Protegido pela distância, no alto do palácio que preserva a memória, história e ação visual do Brasil, o Instituto Moreira Salles, na avenida Paulista, outrora o metro quadrado mais caro da América Latina, eu me deparo com o que mais me choca e assusta: famílias inteiras que não conseguem mais ter um local para morar.
Eu luto diariamente para chamar a atenção dos meus pares com a intenção de não permitir que eles “normalizem” a pobreza na qual estamos acentuadamente mergulhados.
Jonathan Frazen, meu autor estadunidense vivo preferido, na introdução à edição de 2002 do livro “O Homem no Terno Cinza de Flanela”, de Sloan Wilson, de 1955, defende a ideia que o livro trata do conformismo de uma sociedade e de que “a harmonia de uma sociedade depende da harmonia de cada uma de suas famílias”.
As famílias das pessoas morando no vão livre da avenida Paulista estão despedaçadas.
As famílias das pessoas que estão na calçada, no ponto de ônibus, esperando a condução que lhes levarão novamente para suas casas, ainda resistem.
Esse desequilíbrio não pode ser “normalizado”. Tem que chocar!
Como chegamos até esse ponto?
Isso pode ser entendido a partir do economista Pérsio Arida, um dos formuladores do Plano Real, e coordenador do Plano de Governo da chapa Lula/Alckmin, na entrevista que ele concedeu à jornalista Anais Fernandes, do jornal Valor Econômico, onde explicou o momento pelo qual passa o país: “Nosso primeiro compromisso tem que ser com a democracia.
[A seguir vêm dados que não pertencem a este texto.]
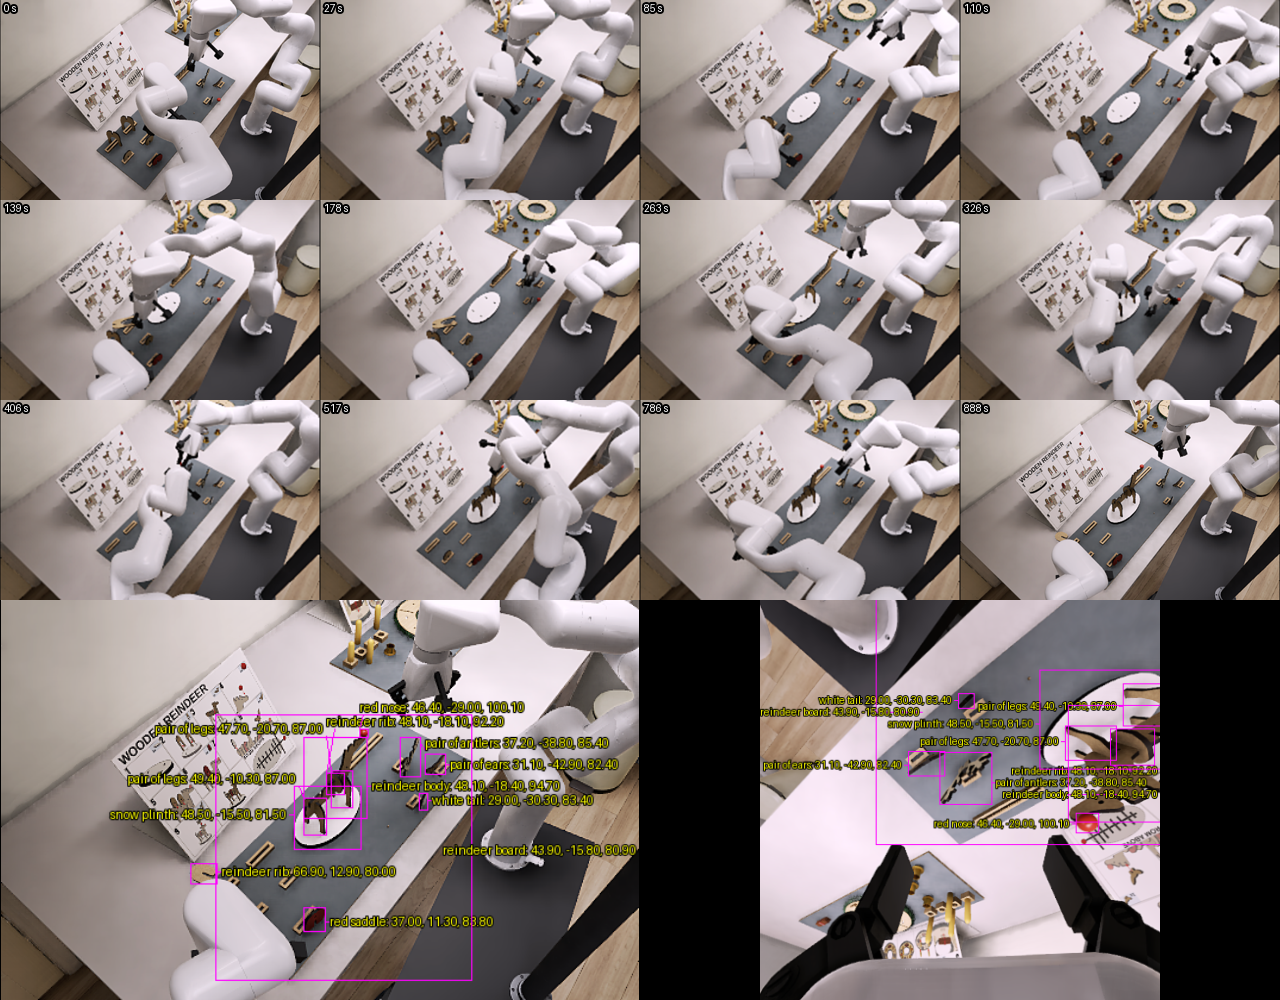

Estamos vivendo um retrocesso civilizatório. Ameaça às instituições, esvaziamento dos órgãos de controle, irresponsabilidade com o meio ambiente, estímulo à violência, cortes ao financiamento da ciência, o desastre das escolas fechadas durante a pandemia, a defesa da hidroxicloroquina e a demora em comprar vacinas. A política econômica desse governo é lamentável: nenhum progresso na reforma tributária ou administrativa, a economia brasileira continua fechada, a única privatização que houve foi a pior da nossa história e os furos do teto de gastos são vexaminosos”. Não dá pra aceitar o que está aí e muito menos razoável é desejar que continue.